U stelt dat er sprake is van een „tendens tot evangelicalisering” bij deze groepering.
„De evangelische beweging en de gereformeerden stonden van oudsher haaks op elkaar. Naarmate gereformeerden de moderne cultuur echter meer aanvaardden, veranderde hun houding richting evangelischen. Dat kwam naar voren bij de Gereformeerde Kerken, daarna bij de vrijgemaakten en nu ook bij de bevindelijk gereformeerden. Officieel wordt er bijvoorbeeld binnen de Gereformeerde Gemeenten zeer negatief over de evangelische beweging gesproken, maar in de praktijk blijkt een groot deel van de jongeren naar de EO-jongerendag te gaan.

En ik voorspel: over een jaar of tien, vijftien zullen de bevindelijk gereformeerden blij zijn met de evangelischen. Die tendens zie je nu al bij de vrijgemaakten. Kerkdiensten krijgen een steeds meer evangelisch karakter. Ouders reageren minder afwijzend als hun kind overgaat naar een evangelische gemeente. „Hij wordt tenminste niet ongelovig”, zeggen ze dan. Die ontwikkeling zet door.”

Dat is een stevige uitspraak. Waar baseert u uw beweringen op?
„Bij het jubileum van de vrijgemaakten in 1994 beweerde ik dat dit kerkverband dezelfde soort ontwikkeling zal doormaken als de Gereformeerde Kerken. Het zou zich steeds meer aan de wereld aanpassen. Die voorspelling is uitgekomen, ook al willen de GKV dat niet erkennen.

Als het gaat om de bevindelijk gereformeerden: ik kan geen veld- werk meer doen, maar ik lees veel over hen. Het Reformatorisch Dag- blad, de boeken van historicus Fred van Lieburg, jaarboeken en mijn eigen ordners met literatuur. Ook voerde ik gesprekken met on- der anderen dr. C. S. L. Janse, de vroegere hoofdredacteur van het RD, en met J. Mastenbroek, archivaris van de Gereformeerde Gemeenten. Op grond daarvan trek ik als socioloog mijn conclusies.”

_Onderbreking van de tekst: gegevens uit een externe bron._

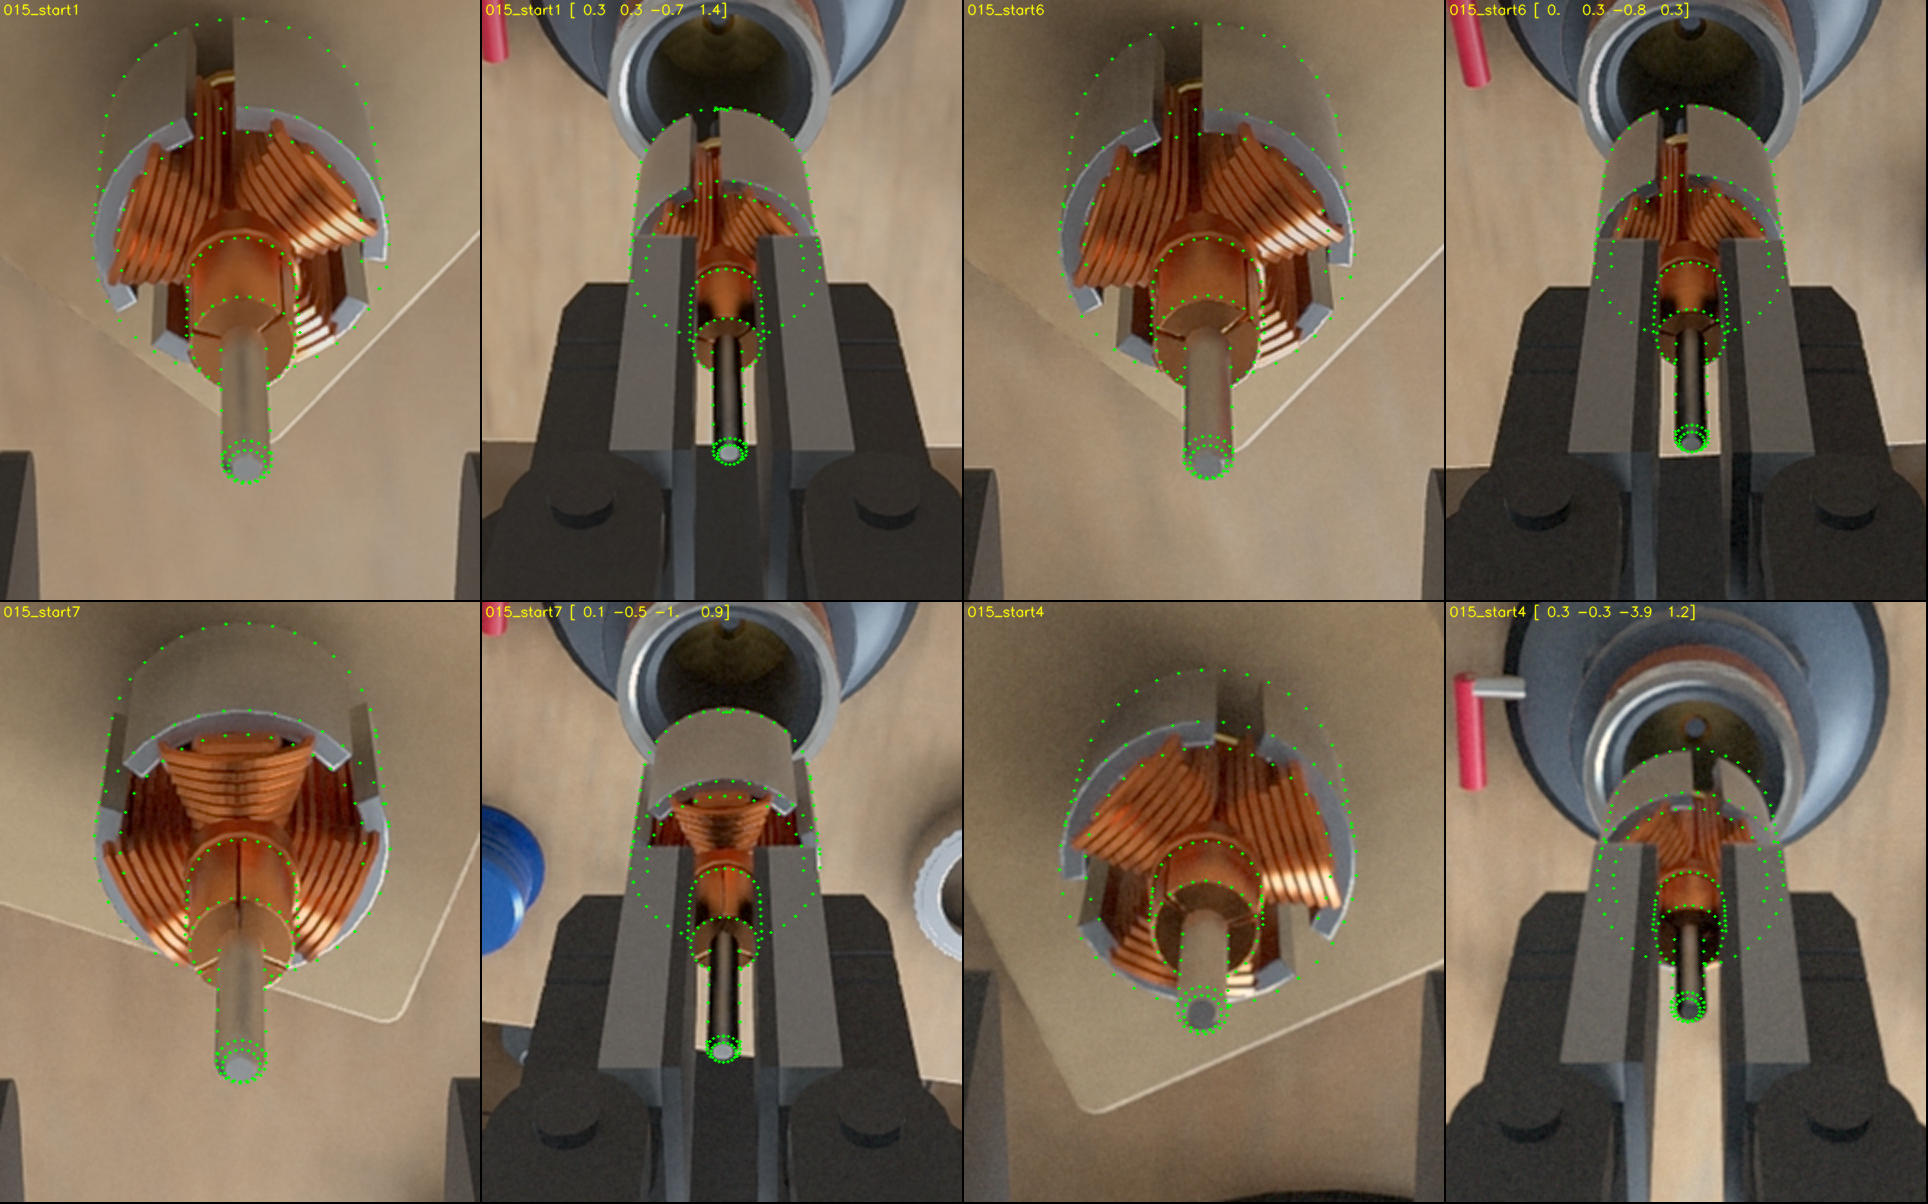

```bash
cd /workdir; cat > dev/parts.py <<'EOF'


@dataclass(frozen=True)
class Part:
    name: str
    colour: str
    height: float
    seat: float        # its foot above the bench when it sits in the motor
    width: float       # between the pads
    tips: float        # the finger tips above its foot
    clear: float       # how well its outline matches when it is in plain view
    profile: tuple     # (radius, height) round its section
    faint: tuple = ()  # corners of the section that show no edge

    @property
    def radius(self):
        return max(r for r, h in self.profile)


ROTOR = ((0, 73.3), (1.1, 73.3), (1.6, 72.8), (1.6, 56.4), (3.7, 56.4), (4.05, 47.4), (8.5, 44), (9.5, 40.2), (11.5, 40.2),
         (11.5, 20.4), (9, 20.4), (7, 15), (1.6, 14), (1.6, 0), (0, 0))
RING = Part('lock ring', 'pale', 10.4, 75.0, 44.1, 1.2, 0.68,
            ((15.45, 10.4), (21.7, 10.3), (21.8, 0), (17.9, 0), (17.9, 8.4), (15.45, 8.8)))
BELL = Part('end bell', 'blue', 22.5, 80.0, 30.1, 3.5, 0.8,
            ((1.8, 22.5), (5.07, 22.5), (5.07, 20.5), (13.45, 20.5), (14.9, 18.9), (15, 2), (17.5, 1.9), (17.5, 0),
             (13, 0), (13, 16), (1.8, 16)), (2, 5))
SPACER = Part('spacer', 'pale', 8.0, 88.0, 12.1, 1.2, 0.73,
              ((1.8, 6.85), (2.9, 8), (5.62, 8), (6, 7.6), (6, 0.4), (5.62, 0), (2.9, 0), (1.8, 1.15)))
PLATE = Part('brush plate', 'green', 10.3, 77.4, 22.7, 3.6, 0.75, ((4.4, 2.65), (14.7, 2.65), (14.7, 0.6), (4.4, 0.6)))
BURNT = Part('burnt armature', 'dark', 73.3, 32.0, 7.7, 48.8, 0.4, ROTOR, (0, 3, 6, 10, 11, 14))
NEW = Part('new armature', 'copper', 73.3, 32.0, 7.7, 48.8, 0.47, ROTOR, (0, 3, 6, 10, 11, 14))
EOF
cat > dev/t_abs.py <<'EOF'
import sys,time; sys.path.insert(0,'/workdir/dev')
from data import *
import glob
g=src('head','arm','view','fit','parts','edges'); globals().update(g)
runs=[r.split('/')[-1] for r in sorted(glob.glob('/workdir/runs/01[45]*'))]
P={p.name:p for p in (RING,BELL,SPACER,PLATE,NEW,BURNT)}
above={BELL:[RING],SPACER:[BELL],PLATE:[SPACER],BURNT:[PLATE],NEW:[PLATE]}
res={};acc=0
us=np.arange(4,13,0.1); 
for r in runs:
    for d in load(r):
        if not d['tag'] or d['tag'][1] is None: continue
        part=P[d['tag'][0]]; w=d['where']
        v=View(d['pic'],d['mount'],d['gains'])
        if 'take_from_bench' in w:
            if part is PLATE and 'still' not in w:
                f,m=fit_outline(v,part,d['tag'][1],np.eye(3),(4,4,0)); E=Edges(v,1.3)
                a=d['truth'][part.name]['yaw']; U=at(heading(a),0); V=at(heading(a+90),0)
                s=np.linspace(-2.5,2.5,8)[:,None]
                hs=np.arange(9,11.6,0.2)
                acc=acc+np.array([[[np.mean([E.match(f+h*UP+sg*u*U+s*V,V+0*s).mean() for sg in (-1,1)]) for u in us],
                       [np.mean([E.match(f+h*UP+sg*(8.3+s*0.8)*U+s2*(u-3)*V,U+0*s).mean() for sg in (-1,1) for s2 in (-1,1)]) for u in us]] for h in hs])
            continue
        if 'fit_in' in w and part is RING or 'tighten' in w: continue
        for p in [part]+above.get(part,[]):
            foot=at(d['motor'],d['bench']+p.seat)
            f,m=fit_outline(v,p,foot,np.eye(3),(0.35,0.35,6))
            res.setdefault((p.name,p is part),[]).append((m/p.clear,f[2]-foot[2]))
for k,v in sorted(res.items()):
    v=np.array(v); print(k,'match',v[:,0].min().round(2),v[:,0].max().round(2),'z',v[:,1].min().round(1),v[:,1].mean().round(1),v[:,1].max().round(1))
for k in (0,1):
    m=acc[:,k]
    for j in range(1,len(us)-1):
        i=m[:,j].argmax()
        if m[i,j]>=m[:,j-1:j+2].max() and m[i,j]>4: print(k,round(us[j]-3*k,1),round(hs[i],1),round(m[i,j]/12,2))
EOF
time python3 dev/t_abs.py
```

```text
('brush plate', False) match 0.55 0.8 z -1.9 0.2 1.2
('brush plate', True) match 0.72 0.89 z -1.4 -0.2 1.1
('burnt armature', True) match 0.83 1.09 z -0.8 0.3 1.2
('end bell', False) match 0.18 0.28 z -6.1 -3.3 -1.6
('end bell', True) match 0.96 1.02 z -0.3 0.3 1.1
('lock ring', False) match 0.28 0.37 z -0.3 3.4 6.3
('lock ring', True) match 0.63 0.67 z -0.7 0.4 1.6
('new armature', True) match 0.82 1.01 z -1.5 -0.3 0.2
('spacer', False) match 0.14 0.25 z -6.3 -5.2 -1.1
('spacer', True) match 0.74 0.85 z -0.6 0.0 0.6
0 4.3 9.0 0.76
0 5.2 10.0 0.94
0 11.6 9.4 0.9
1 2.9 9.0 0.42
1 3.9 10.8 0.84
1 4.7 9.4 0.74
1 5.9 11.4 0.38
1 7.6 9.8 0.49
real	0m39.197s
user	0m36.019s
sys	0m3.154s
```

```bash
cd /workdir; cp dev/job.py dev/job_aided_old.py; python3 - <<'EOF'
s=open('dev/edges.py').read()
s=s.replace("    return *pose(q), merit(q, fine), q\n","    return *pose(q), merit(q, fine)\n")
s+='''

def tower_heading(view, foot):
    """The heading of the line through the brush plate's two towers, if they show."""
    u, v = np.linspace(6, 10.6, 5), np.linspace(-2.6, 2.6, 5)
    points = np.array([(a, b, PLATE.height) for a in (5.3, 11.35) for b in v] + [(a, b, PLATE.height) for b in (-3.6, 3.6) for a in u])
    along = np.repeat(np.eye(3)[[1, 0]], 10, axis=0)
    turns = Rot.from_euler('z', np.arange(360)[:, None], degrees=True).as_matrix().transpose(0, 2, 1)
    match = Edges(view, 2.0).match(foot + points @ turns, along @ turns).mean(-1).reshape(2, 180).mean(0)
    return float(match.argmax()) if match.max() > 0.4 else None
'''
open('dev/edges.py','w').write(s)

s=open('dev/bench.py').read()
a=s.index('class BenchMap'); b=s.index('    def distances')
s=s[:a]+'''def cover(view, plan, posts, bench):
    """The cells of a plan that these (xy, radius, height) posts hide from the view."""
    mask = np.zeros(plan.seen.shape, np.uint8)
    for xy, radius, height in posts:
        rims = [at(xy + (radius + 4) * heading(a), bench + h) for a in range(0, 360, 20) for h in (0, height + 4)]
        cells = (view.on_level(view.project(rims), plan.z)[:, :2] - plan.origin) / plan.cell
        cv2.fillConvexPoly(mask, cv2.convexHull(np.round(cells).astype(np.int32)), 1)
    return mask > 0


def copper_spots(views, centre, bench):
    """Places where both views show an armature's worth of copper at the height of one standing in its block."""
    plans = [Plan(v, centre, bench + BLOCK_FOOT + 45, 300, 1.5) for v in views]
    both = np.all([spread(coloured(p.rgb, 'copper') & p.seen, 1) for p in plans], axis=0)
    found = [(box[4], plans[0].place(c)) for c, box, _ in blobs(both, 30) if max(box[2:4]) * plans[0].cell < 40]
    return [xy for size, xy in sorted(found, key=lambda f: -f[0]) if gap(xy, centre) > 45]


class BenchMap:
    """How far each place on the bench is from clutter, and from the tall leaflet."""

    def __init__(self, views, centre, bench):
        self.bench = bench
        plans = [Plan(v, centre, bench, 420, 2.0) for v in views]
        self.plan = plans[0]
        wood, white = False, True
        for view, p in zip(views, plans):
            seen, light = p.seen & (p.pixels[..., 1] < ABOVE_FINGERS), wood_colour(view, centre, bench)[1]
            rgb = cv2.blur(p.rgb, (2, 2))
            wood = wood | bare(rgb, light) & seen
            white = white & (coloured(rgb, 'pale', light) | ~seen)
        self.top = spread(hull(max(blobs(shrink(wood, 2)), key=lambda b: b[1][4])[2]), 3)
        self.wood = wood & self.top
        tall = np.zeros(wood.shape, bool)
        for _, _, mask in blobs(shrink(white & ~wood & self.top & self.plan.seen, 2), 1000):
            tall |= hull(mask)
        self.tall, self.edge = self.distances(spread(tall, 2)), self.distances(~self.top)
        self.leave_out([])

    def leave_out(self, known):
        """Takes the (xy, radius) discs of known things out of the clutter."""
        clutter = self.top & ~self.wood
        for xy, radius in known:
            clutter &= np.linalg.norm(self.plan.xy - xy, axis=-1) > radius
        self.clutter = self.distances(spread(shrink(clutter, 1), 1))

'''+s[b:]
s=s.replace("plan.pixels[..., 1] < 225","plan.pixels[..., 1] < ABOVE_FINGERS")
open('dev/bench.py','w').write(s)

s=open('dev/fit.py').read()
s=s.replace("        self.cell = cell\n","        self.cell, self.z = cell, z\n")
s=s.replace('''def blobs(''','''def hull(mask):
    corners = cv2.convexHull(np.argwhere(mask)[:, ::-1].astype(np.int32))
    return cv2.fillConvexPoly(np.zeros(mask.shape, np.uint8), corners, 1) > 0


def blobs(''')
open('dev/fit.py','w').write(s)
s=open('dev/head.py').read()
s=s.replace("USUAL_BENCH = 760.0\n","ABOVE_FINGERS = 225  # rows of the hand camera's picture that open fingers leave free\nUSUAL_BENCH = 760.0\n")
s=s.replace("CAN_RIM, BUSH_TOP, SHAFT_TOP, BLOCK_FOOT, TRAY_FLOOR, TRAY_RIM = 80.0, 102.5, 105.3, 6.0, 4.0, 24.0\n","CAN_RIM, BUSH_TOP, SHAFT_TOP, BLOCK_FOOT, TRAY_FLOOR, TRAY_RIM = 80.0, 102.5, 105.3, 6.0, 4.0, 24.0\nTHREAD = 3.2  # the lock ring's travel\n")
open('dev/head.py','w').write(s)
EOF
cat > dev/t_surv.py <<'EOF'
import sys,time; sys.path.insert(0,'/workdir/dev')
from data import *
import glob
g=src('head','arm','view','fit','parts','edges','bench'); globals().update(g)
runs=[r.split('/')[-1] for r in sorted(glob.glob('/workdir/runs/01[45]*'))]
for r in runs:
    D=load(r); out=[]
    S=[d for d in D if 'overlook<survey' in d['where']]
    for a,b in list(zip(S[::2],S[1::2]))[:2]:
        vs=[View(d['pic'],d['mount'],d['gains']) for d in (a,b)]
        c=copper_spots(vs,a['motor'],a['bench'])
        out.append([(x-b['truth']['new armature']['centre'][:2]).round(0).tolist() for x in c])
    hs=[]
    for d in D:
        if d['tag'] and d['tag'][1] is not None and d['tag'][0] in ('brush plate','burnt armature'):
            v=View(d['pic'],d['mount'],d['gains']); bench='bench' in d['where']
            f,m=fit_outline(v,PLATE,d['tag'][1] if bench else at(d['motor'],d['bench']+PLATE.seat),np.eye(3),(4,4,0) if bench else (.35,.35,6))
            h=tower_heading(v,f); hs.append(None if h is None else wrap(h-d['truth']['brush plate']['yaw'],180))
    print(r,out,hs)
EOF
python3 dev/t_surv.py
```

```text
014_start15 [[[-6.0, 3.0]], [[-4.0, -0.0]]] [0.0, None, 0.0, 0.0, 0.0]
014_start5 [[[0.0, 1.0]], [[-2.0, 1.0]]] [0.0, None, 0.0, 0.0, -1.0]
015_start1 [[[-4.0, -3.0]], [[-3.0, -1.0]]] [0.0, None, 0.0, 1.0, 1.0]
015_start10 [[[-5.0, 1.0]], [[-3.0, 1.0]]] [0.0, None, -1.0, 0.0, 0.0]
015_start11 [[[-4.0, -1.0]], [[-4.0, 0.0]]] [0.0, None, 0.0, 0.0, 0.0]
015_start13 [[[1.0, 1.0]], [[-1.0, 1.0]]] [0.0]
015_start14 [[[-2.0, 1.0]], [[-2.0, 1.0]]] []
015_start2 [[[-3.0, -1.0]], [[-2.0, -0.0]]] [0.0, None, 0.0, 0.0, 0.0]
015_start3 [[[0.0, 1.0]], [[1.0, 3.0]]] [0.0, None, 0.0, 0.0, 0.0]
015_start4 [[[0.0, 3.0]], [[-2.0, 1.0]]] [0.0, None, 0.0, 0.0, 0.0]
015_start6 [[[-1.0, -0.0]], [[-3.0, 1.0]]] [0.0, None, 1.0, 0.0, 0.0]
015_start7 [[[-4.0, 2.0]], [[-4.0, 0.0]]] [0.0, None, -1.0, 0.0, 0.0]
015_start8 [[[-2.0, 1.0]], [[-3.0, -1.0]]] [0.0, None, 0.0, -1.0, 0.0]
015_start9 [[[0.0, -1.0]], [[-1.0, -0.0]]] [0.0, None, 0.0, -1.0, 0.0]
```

Wat dreef u om dit boek te schrijven?
„Ik schrijf dit niet voor de wetenschap, maar voor alle gereformeerden die midden in een veranderingsproces zitten en niet weten wat ze ermee aan moeten. Ik hoop dat dit boek mensen verlost van de krampachtigheid om alles bij het oude te houden. Zodat ze zicht krijgen op waar het echt om draait: geloven is het hebben van een relatie met God en leven in de navolging van Jezus.”

Wat is volgens u de belangrijkste oorzaak van de veranderingen in de gereformeerde wereld?
„De samenleving, de cultuur, het denken van mensen in de maatschappij verandert. Er ligt een grotere nadruk op gevoelens, emoties. Men krijgt steeds meer moeite met een werkelijkheid die buiten of boven ons zichtbare en tastbare bestaan uitgaat. Dat uit zich in een concentratie op het aardse leven. De samenleving ontzuilt en wordt opener. De kerk verandert mee, of ze nu wil of niet.”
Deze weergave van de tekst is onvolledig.